It is now clear that COVID-19 will have immediate and long-lasting implications for higher education as governments and institutions respond to the growing public health crisis. In the fight to “flatten the curve,” colleges and universities were some of the first large organizations to move operations online, by asking faculty and staff to meet in virtual classrooms across the country. As everyone works to do their part, Congress last month passed the third in a series of relief bills, the Coronavirus Aid, Relief, and Economic Security Act, or CARES Act.

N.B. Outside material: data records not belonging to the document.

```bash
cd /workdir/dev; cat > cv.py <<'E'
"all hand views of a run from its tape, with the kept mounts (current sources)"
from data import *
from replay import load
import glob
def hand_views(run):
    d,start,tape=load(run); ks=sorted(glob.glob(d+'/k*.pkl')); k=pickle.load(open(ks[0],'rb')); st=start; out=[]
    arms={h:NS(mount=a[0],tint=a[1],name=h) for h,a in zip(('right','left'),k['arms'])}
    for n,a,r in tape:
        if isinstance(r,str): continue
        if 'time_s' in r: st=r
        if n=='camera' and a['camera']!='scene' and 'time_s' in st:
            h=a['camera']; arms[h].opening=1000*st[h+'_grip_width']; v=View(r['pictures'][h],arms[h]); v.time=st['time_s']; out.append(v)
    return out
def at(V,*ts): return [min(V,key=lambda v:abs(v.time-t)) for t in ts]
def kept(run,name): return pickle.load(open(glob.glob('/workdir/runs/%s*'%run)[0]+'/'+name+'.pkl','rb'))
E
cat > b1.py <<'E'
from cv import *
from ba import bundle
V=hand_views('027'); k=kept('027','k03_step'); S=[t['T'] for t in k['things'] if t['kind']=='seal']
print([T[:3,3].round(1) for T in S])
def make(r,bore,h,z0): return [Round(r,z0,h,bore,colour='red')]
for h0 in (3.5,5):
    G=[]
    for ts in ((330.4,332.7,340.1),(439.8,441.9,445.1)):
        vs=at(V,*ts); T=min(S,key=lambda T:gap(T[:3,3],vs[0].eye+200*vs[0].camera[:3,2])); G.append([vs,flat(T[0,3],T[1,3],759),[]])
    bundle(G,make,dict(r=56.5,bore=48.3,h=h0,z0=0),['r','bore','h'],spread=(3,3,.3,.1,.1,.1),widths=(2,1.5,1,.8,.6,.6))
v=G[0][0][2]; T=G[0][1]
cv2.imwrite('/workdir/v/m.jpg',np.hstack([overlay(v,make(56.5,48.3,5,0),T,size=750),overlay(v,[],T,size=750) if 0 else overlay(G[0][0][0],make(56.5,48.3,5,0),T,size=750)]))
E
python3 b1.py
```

The CARES Act focuses on three major areas of support for higher education: direct relief for institutions, students and borrowers; critical regulatory relief as schools move operations online and many students are unable to complete their studies; and tax relief to alleviate costs and increase employee retention.
The direct relief in the Act comes from an Education Stabilization Fund (ESF), split roughly evenly between support for K-12 and higher education, which each receive approximately $14 billion. These funds will be distributed to institutions through the office of Federal Student Aid using a formula based on the number of full-time enrolled students (excluding those enrolled exclusively online) and the percentage of those who are Pell-eligible. Minority-serving institutions receive a specified portion of the funds (roughly $1 billion), and a small amount of the total can be directed by the Secretary of Education towards schools most impacted by COVID-19.
Of this direct aid, at least 50% of funds for each institution must be used to provide emergency assistance to students to help ease the transition to online education and ensure they still have access to necessities like housing, food, technology, and child care.
On top of the resources described above, state governors are also allocated roughly $3 billion from the ESF for direct disbursement. A state may use this funding to support their K-12 or higher education system.
For most federal student loan borrowers, this legislation provides immediate relief by suspending loan interest and loan payments for six months (through September 2020). Payments suspended during this time will count towards requirements for loan forgiveness programs, ensuring that students are not knocked off track. Finally, the government will temporarily cease garnishing wages, Social Security benefits, and tax refunds for borrowers in default.
The CARES Act allows the Department of Education to ease regulations on distance learning and reporting requirements. It also gives the Department and schools flexibility to access and use funds from federal grant programs while responding to the COVID-19 pandemic. This means schools can use federal funds like Supplemental Educational Opportunity Grants as emergency grant aid to students.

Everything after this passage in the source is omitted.